Chris Lee is a person who abides. He abides in God’s love, for the sake of the church. St. Mary’s — you now know the luck of finding Chris Lee — like Steve said, we are all really lucky that this is Chris Lee that’s sitting there.
Or — of course — I don’t really think luck has anything to do with it, actually, but rather the Holy Spirit who has called him to this place for this time to abide with you. Just look at the rainbow that appeared on the road tonight as folks made their way here — did you see it? A sign of God’s providential hand in this.
Like the phenomenon of all those dads at All Saints’ — so many times in church life it’s impossible to understand why the grace is happening, why the thing has landed in your lap. But what we are called to do is to abide in it. As the father has loved me, so I love you. Abide in my love.
I asked Chris a few questions ahead of writing this sermon for you — and I realized as I was interviewing him, that my questions were a lot like a pre-marital survey I’ll do with a couple before I officiate their wedding — “when did you know that this was it for you? How did you choose to do it this way?”
Chris said he chose this Gospel reading because he knew he was called to be here at St. Mary’s when he saw how much you loved each other and how much you loved your church. “True friendship abides, it is selfless, and it flows from God to us and through us and back. That’s what church is,” he says.
It’s a lot like marriage and family, too, and in Chris you have found a rector who abides with his family — in his marriage with Julie and as a parent to Thaddeus and Callum. If you can believe it, 12 years ago they were 2 little guys, I even babysat them once and got to sit on the floor of their Brooklyn apartment playing legos. Even though technically I was ahead of Chris in the ordination process and have been a priest a whole 2 years more, which I will never let him forget, in almost every other sense I am following in his footsteps — in my marriage to my wife Caitlin who knew she could do it because of people like Julie, and in parenting my own two lego fiends Harry and Gus, who are still little guys.
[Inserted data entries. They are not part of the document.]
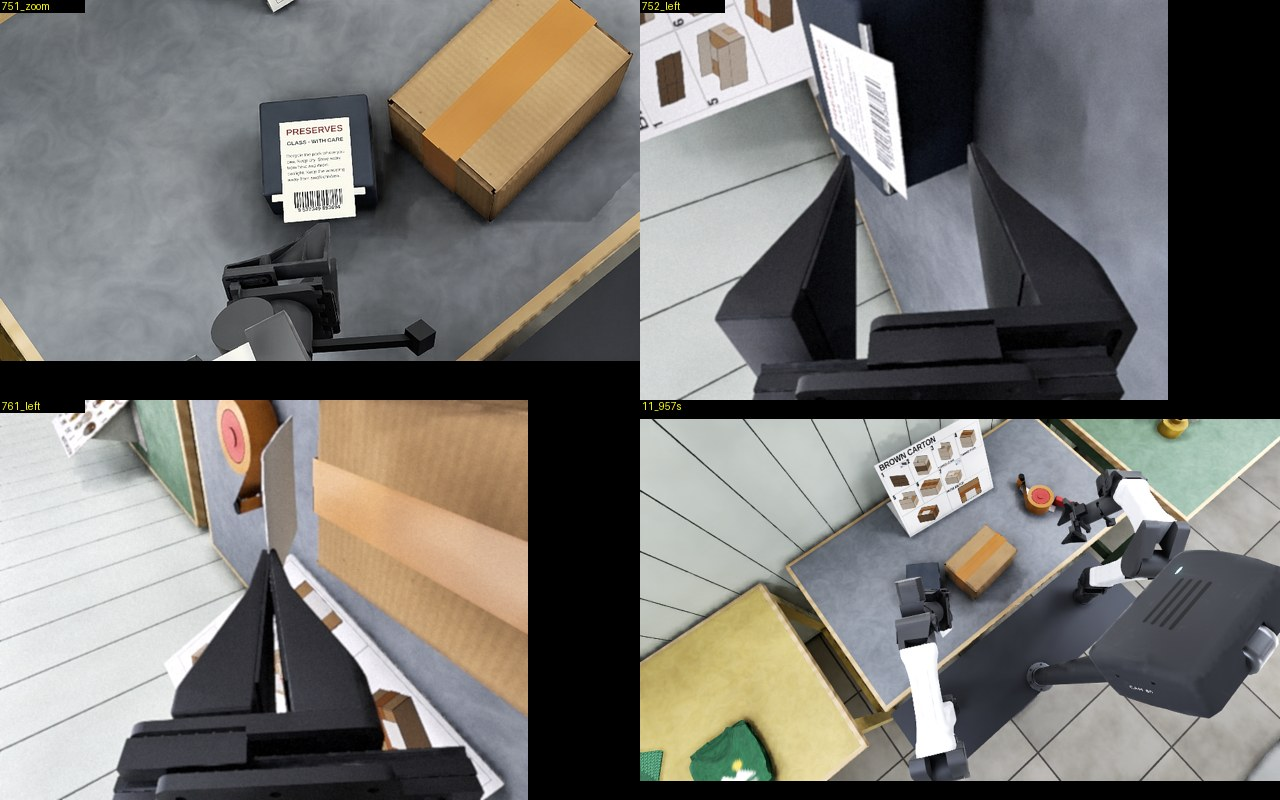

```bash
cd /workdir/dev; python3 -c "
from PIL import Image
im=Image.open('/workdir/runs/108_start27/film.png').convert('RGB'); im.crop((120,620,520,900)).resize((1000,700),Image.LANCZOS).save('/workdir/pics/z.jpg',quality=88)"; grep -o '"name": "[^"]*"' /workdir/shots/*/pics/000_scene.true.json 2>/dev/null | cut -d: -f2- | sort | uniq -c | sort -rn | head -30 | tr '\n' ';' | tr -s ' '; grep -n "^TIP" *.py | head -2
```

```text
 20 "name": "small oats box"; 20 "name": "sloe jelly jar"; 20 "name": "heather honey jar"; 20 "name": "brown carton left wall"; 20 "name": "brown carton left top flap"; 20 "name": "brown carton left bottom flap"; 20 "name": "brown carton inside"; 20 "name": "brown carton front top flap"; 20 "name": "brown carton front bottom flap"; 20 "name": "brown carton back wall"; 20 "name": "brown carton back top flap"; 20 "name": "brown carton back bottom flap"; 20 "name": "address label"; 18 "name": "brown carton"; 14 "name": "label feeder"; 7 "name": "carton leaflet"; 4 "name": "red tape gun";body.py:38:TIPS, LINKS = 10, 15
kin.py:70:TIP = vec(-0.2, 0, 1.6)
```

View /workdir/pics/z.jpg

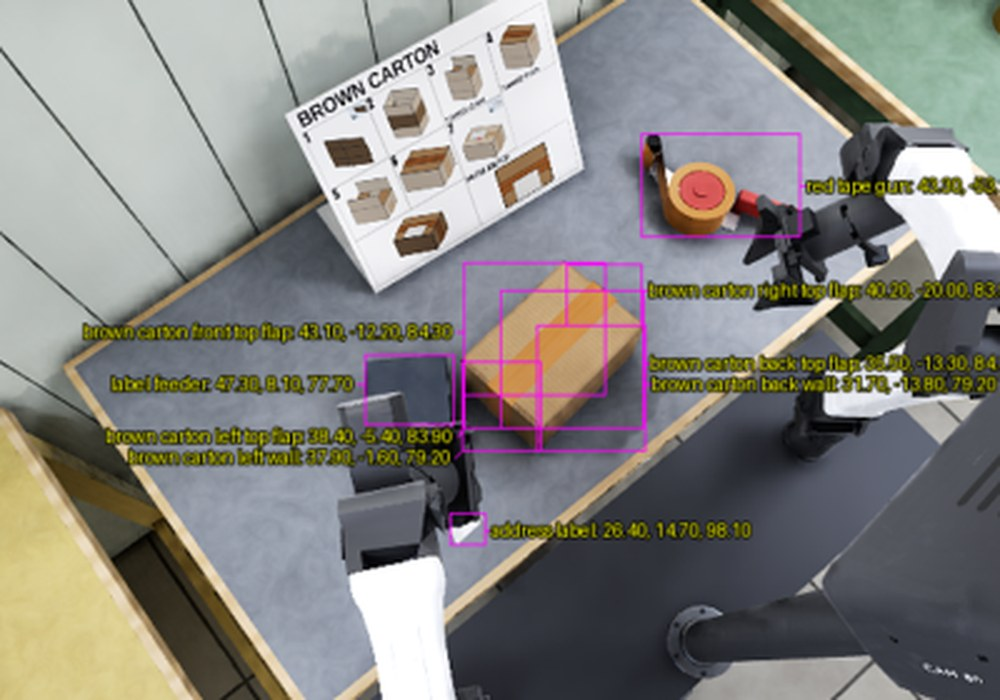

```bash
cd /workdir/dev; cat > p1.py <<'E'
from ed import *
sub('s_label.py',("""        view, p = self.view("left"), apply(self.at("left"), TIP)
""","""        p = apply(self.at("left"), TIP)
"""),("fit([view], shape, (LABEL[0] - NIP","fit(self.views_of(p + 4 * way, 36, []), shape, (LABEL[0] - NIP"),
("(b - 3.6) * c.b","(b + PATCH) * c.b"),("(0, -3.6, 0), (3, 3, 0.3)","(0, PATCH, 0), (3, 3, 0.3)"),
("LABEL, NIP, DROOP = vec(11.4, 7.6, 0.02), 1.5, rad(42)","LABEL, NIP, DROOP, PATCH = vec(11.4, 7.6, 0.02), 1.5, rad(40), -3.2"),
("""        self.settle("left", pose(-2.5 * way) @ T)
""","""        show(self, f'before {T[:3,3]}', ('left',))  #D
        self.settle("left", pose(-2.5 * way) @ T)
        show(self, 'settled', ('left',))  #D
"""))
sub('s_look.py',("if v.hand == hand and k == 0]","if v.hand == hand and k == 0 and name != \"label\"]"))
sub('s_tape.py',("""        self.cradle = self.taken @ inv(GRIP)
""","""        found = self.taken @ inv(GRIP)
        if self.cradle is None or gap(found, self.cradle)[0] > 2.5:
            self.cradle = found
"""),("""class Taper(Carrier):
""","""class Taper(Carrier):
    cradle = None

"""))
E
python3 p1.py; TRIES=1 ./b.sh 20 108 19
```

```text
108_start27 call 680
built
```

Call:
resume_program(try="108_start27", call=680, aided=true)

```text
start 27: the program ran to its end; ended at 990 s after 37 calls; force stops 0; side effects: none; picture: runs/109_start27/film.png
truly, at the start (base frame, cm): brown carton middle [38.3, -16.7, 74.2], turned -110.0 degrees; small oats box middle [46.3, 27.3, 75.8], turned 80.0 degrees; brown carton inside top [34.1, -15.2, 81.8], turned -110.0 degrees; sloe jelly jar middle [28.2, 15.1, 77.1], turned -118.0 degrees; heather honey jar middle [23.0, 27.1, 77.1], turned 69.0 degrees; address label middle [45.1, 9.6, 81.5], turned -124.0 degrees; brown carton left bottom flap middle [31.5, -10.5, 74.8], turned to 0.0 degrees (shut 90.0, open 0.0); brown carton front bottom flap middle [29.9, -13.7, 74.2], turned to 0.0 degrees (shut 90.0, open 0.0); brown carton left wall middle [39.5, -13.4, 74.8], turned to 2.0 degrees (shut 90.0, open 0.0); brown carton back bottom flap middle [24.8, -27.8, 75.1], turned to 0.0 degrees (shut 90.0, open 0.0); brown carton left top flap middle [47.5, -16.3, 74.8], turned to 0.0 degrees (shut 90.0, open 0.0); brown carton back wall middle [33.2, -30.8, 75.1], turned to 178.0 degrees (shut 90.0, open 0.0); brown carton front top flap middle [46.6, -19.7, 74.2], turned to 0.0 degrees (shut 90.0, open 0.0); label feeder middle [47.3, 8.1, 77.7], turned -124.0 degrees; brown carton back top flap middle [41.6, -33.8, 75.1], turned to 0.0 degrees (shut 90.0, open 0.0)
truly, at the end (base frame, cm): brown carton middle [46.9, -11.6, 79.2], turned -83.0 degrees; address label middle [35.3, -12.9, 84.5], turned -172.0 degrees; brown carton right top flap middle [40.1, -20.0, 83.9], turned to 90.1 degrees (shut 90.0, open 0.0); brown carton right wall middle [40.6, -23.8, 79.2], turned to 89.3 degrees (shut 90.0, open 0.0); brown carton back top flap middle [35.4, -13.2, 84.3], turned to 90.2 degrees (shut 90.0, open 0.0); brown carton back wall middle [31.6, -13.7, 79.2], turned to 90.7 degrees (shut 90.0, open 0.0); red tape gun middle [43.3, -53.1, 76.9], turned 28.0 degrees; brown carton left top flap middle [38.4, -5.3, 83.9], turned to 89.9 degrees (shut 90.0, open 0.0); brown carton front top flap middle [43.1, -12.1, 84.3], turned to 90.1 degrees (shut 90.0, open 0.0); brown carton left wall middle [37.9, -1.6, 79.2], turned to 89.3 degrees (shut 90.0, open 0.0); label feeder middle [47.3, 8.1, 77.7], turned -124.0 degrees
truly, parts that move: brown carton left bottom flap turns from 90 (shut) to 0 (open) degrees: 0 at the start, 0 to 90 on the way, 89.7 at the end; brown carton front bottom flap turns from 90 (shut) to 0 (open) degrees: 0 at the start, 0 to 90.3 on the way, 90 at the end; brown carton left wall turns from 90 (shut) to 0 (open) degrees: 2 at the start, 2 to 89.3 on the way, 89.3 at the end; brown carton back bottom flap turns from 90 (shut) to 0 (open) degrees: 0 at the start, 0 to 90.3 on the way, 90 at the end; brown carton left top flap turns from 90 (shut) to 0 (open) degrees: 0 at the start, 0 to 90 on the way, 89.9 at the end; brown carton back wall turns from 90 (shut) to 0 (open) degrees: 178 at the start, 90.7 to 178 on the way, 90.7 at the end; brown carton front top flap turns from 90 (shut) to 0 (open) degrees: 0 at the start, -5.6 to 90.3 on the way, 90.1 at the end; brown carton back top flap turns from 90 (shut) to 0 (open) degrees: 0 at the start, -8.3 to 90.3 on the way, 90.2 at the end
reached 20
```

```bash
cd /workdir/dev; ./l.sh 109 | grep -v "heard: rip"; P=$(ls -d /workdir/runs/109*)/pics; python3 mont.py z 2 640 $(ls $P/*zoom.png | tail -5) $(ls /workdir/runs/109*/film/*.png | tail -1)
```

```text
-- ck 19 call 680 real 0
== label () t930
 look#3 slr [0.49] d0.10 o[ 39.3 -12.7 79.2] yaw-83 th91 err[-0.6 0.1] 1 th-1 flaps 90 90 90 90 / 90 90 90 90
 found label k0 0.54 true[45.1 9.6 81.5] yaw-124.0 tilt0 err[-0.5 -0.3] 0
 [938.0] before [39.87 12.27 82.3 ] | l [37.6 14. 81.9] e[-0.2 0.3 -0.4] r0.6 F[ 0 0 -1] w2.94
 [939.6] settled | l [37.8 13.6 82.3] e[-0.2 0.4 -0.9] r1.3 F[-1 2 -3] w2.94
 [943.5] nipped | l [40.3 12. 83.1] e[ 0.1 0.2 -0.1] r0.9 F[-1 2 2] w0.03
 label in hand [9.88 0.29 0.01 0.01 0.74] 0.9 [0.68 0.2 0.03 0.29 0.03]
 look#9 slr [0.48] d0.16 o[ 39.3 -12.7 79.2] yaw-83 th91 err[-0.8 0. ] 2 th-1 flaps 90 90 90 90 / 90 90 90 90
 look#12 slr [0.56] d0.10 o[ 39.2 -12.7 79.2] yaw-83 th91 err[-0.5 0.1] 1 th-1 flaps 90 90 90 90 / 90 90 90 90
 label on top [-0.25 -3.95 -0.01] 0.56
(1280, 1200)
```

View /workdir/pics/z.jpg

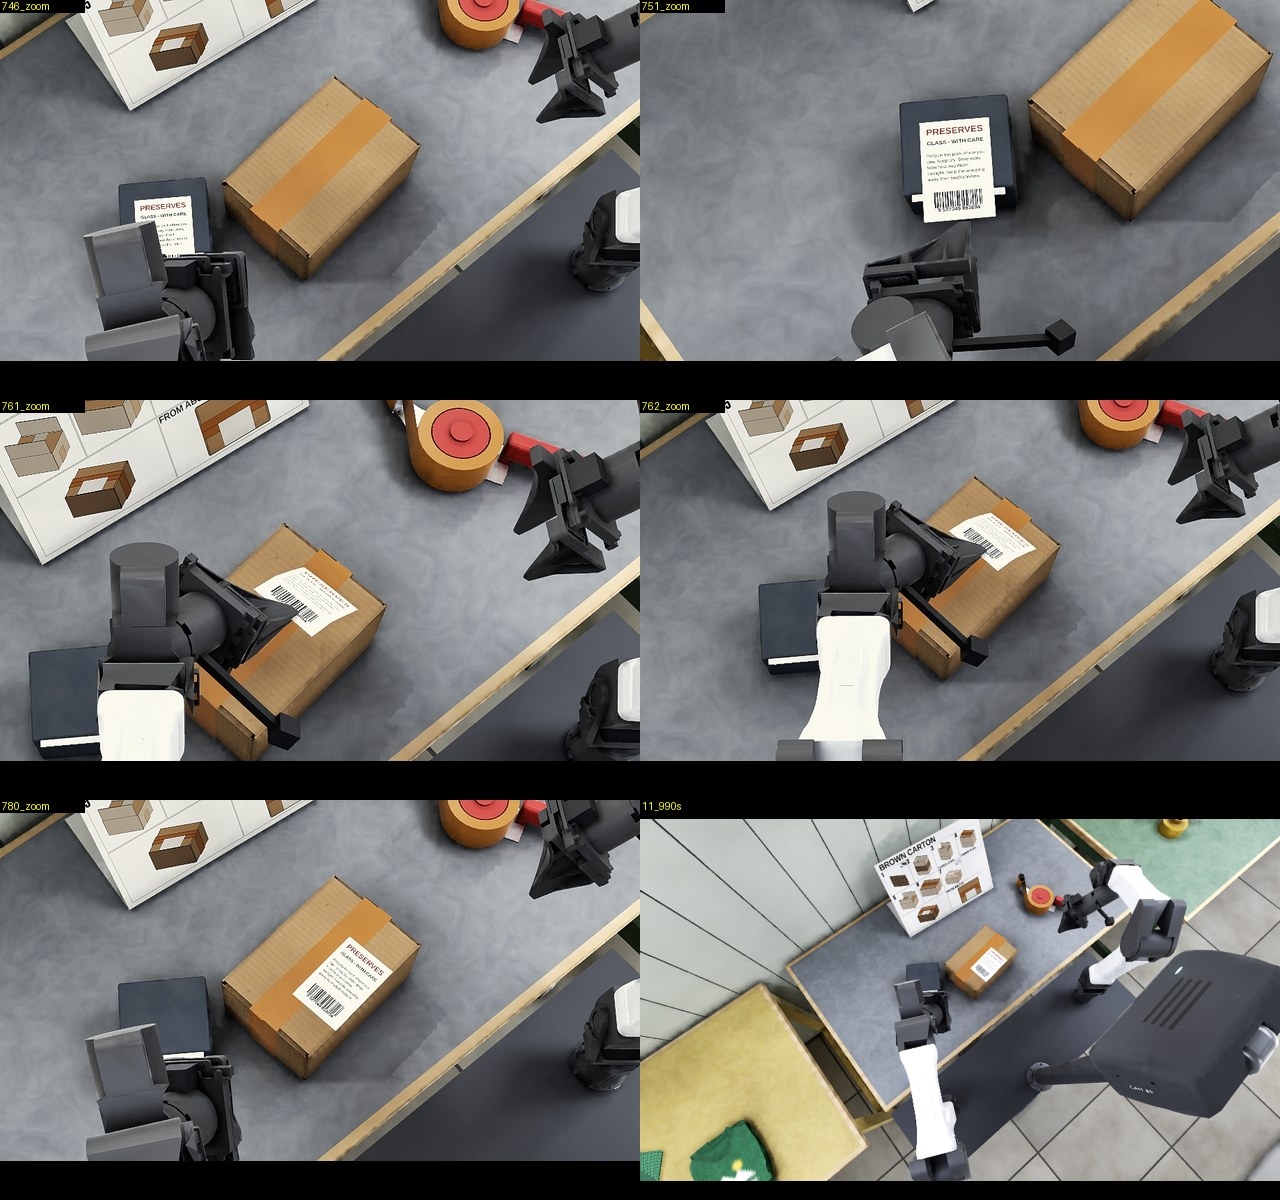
So St. Mary’s: You are not always going to be perfect with each other. You are going to sleep through some alarms, literal and metaphorical. The love you have for each other might not always mean that everyone always likes each other. But you’ll always both be really lucky that it’s Chris Lee sitting there, abiding: that the Holy Spirit brought Chris to be your rector, who knows your potential, who believes in your mission, and who is called by God to the privilege of leading you through it. Thanks be to God and AMEN.